De pronto todo cuajó. Evan rebuscó esa noche en el cuarto de Sandra, mientras ella estaba dándose una ducha reparadora con la matrona ayudándola a lavarse el cabello, y encontró una foto enmarcada. En la desvaída emulsión aparecía un sonriente Silus junto a un hombre cuyo parecido físico con la joven era notable.

Evan giró el portarretratos y en su envés descubrió señales de viejos dibujos infantiles. Trazos apresurados, raspaduras enojadas y cargadas de frustración. Fue uno de esos dibujos, medio oculto en una esquina, el que le mantuvo despierto esa noche, cavilando.

Una infantil gárgola de alas membranosas.

Como la que había visto en las profundidades del Palacio de Invierno, en su descenso a los infiernos al lado de Connor y la deoEmperatriz.
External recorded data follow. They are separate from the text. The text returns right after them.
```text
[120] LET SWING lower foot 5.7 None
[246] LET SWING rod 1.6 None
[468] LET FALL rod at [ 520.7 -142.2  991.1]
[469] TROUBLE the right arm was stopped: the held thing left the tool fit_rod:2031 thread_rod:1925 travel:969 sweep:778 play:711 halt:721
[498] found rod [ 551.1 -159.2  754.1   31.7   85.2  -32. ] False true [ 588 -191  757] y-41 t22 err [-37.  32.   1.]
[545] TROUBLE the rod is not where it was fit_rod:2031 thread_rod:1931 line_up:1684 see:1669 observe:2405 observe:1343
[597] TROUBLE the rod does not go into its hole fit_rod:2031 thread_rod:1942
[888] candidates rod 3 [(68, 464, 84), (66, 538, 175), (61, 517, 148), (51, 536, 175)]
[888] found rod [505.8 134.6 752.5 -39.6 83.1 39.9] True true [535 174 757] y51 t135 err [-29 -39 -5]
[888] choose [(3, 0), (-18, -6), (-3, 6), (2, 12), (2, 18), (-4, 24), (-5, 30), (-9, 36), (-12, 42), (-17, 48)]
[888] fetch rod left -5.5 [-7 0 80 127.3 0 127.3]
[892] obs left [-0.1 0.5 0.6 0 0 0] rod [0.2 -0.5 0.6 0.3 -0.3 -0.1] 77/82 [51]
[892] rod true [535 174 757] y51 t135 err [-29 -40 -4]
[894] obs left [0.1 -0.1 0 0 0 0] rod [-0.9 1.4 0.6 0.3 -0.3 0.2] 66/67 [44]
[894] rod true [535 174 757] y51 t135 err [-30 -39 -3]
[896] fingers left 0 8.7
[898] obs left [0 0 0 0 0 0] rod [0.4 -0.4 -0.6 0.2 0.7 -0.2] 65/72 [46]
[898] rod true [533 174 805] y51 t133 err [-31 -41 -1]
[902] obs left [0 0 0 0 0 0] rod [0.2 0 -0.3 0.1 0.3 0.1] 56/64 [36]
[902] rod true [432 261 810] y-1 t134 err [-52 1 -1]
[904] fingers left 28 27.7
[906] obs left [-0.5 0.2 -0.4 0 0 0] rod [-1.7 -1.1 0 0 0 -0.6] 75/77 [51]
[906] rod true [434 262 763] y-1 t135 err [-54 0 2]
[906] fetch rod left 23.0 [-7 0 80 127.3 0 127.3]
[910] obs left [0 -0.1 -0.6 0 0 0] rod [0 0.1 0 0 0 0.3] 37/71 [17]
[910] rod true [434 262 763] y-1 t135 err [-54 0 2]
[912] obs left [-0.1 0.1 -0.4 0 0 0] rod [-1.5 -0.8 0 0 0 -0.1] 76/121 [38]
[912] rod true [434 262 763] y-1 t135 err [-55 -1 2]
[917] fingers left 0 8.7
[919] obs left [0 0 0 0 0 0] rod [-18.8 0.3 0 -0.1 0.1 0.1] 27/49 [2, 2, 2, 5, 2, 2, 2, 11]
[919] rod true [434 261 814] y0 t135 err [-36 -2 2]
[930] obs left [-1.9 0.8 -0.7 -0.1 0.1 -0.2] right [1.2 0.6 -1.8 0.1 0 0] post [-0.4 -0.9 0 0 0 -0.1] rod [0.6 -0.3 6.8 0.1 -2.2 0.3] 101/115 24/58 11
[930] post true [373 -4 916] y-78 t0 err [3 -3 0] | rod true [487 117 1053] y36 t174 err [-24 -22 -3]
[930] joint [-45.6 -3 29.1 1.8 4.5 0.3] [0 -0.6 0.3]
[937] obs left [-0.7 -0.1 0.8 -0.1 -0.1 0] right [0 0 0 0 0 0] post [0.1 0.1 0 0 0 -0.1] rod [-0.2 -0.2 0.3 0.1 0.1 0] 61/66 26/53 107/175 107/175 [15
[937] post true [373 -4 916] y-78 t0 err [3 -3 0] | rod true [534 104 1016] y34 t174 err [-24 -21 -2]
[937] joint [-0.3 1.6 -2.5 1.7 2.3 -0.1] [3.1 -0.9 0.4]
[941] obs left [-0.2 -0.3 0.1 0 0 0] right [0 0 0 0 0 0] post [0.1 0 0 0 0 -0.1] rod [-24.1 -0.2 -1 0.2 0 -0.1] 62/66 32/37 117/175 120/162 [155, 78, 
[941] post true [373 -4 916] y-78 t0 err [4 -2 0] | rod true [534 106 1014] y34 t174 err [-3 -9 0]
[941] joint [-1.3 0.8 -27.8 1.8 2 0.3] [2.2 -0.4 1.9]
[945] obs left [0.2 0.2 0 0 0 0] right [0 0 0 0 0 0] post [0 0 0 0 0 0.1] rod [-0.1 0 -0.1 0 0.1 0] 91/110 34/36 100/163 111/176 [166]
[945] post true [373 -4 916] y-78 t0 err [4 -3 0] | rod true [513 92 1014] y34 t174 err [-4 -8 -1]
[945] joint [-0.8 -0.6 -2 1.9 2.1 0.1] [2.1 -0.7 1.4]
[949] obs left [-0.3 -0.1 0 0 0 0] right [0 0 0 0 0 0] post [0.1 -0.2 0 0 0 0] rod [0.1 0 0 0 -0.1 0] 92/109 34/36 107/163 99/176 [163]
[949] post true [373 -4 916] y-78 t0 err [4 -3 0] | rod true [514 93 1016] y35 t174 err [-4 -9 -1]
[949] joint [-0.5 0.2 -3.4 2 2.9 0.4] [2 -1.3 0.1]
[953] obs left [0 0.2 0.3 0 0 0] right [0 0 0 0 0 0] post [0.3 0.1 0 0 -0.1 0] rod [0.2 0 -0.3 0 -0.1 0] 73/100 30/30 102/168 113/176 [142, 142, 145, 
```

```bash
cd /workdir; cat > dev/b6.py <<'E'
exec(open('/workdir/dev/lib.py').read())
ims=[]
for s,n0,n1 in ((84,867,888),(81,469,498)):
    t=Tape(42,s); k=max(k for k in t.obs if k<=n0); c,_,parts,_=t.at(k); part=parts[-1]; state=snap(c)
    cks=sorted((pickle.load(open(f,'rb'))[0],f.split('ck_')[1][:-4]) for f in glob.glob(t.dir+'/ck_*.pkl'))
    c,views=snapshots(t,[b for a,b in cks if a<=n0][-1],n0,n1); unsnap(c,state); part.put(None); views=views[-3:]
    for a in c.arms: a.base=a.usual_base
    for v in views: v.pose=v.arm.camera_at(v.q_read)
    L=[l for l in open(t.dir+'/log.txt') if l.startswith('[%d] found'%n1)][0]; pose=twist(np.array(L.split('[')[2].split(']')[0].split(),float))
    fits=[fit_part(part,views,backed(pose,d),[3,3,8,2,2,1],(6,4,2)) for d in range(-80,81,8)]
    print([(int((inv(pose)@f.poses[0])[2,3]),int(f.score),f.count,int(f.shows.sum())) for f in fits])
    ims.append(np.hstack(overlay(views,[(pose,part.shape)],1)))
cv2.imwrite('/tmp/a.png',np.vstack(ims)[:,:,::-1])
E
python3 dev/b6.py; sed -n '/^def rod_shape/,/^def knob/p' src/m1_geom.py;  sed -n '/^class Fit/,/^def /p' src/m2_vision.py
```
En su viaje al fondo de la mente de Alejandra.

Esa noche no durmió: su mente volvía una y otra vez a esa imagen que Sandra había dibujado cuando era una niña. La matrona le había contado esa tarde la historia de sus padres, lo de los soldados que habían saqueado el pueblo una década atrás y violado y asesinado a varias mujeres, incluyendo a la madre de Alejandra. De alguna maneta, Evan sabía que ella tampoco se había librado del amor de los invasores. Era lógico: una jovencita hermosa y vibrante, con rostro de ángel y cabellos de oro fundido, una piel sonrosada y el fuego de la juventud y la inocencia llameando en sus pupilas… Se la imaginó siendo sobada por las ansiosas manos de los infantes, abierta de piernas mientras algún pervertido hurgaba en su interior con dedos manchados de la sangre de decenas de inocentes. Un secreto llorado a voces cada noche, que la increíble fuerza de voluntad de la pequeña había logrado ocultar durante años a todos los que la rodeaban, incluyendo su propia familia.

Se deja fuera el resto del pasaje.